A Héluise le sorprendió la elegancia de aquel rostro tan masculino que al principio había juzgado brutal, sin razón.

—¿Es una broma? —preguntó Léon, con gesto sombrío, volviéndose hacia Druon.

—Claro que no. Vos no dejáis de evaluar, de juzgar, de buscar conclusiones con vehemencia. Os desesperáis por obtener una respuesta, sea cual sea.

—¿No es eso legítimo? —inquirió el hombre de confianza en un tono seco.

—¡Así es…! Todos deseamos tener respuestas… Aun a riesgo de inventárnoslas.

—¿Y de qué forma procede vuestra mente… superior? —se burló Léon.

—Vuestro cumplido me halaga —ironizó Druon con amabilidad—. Sin embargo, y lo deploro, mi mente no tiene nada de superior comparada con la vuestra. Está experimentada en la observación. ¿No os habéis percatado de hasta qué punto lo que vemos, oímos y deducimos puede estar deformado por nuestras pre-concepciones?

—¿Eso qué significa?

—Que habéis partido con la certitud de que nos enfrentábamos a una criatura demoníaca. De golpe, todo lo que nos conduce a una intervención humana os despista. Ahora bien, ¿qué hay más humano que un asesinato disfrazado de suicidio? Es un defecto de la mente: retener solo lo que apoya vuestra convicción, relegar el resto juzgándolo como si tuviera mucha menos importancia. Es así como se cometen los mayores errores.
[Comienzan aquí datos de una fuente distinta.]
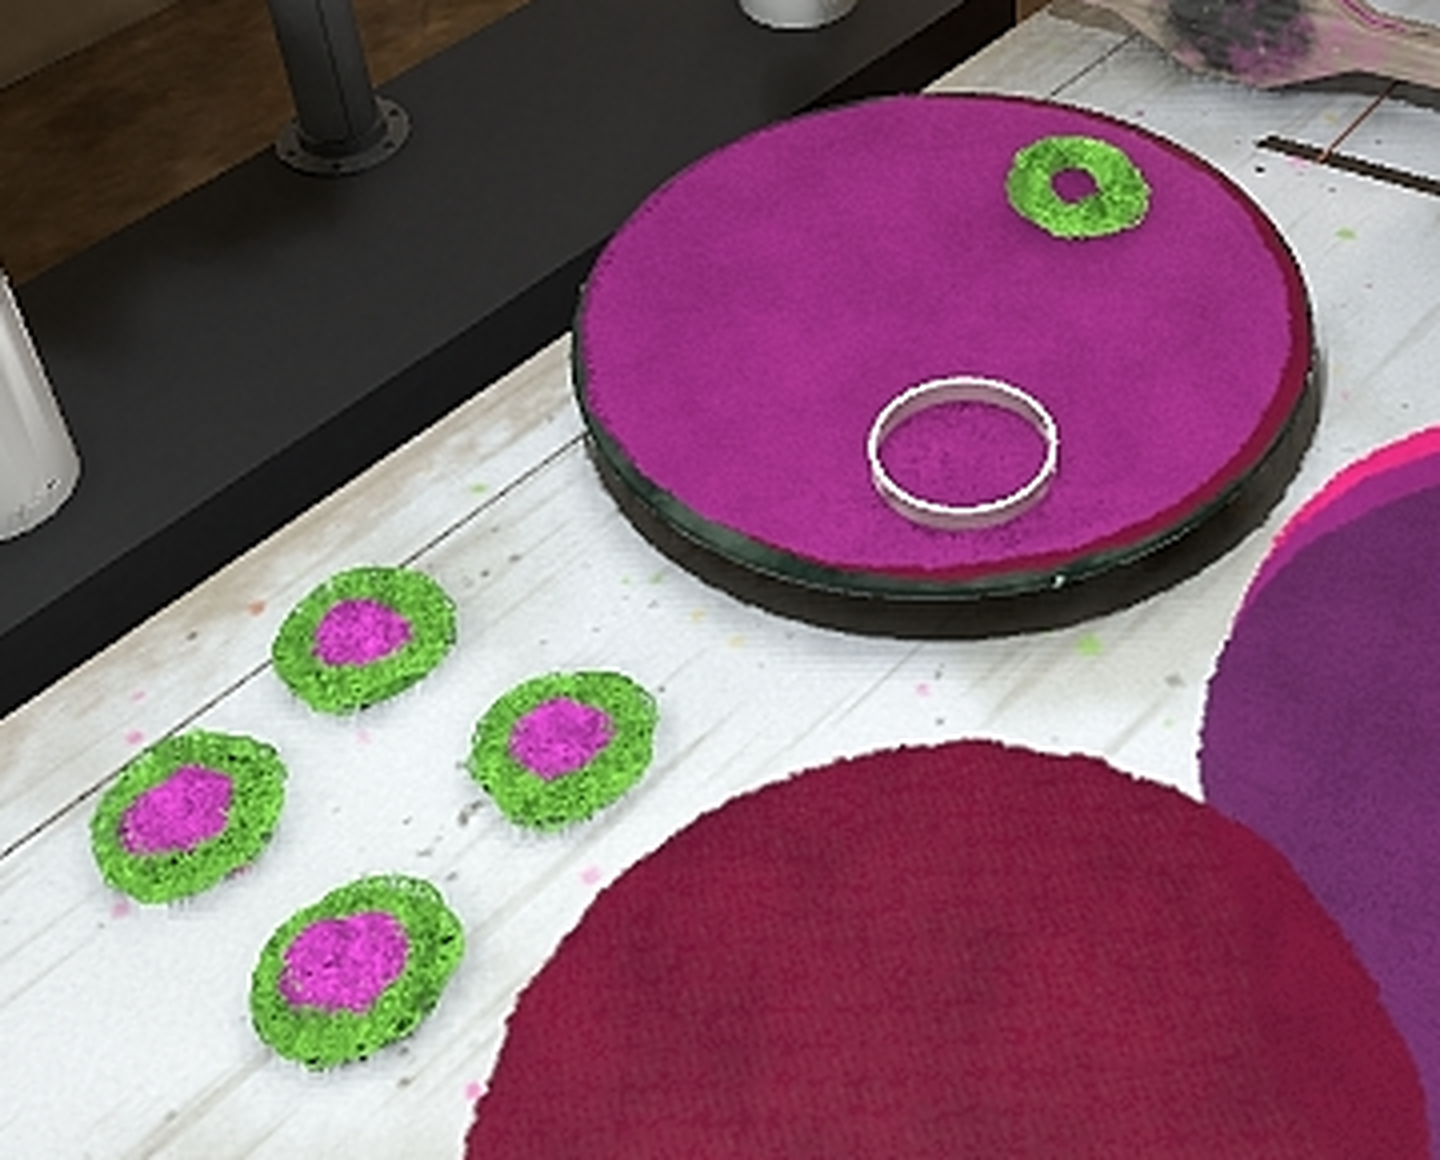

—¿Entonces, según vos, el asesinato de Séraphine está ligado a su ataque? —preguntó un Léon más dulce, pues el argumento del joven médico había surtido efecto.

—¡Admitid que la coincidencia sería asombrosa! ¿Qué? Séraphine siempre ha llevado su triste vida en paz. No se había revuelto ni robado nada de la choza. Además, ¿qué habrían podido robar de la casa de esa pobre mujer? Por lo tanto, era a priori una víctima sin interés. Sin embargo, se tomaron la molestia de maquillar su asesinato de suicidio.

—¿Y por qué matarla, aunque tenga relación con su horrible ataque? —insistió Léon.

—Lo ignoro, pero lo descubriré.

—¡Decididamente, parecéis muy seguro de vuestras capacidades, médico!

—No. En cambio, conozco la excelencia de mi formación —rectificó Druon—. Y por eso, gracias a ella, otros… detalles me han intrigado sobremanera hoy.

—¿Cuáles?

—Es demasiado pronto.

—¿Se los ocultaréis también a mi señora?

—Así es.

—¡Se sentirá muy descontenta y los… disgustos de la baronesa Béatrice son temibles! —le avisó Léon.

—Lo dudo. Su disgusto, quiero decir. Ella es una mujer inteligente y comprenderá que no puedo elucubrar sin haberme informado antes. Léon, necesito interrogar a ese corto de mente…

—¿Gastón? Hasta suponiendo que no haya mamado de la botella, seréis afortunado si conseguís sacarle dos frases coherentes.

—De momento, es él quien puede sentirse afortunado —murmuró Druon.

—¿Qué queréis decir?

—Que su debilidad mental, añadida a la orden de la baronesa, le ha protegido del mismo destino que Séraphine. Por esa razón no he querido ir a interrogarle inmediatamente después de nuestro macabro hallazgo. Para no inquietar al asesino, que se tranquilice de momento pensando que nadie dará crédito a los delirios de un simple, además de borracho.

—¡Qué estáis insinuando! —dijo nervioso el hombre de confianza.

—Yo no insinúo, temo. Léon, no veáis en ello ninguna ofensa, pero volveré solo al pueblo, a la caída de la noche, para reunirme con Gastón. Vos sois… digamos, muy visible. Después de todo, y ya que el pobre Huguelin se ha convertido en vuestro rehén y en una prenda importante de mi obediencia, ¿qué más os da?

—Si la baronesa accede a ello, no veo ningún inconveniente. Sé que nunca abandonaréis al niño —concluyó el gigante con una sonrisa franca de la que Héluise pensó que le volvía casi seductor, a pesar de aquella barba poblada y de aquella melena que la caía hasta la mitad de la espalda.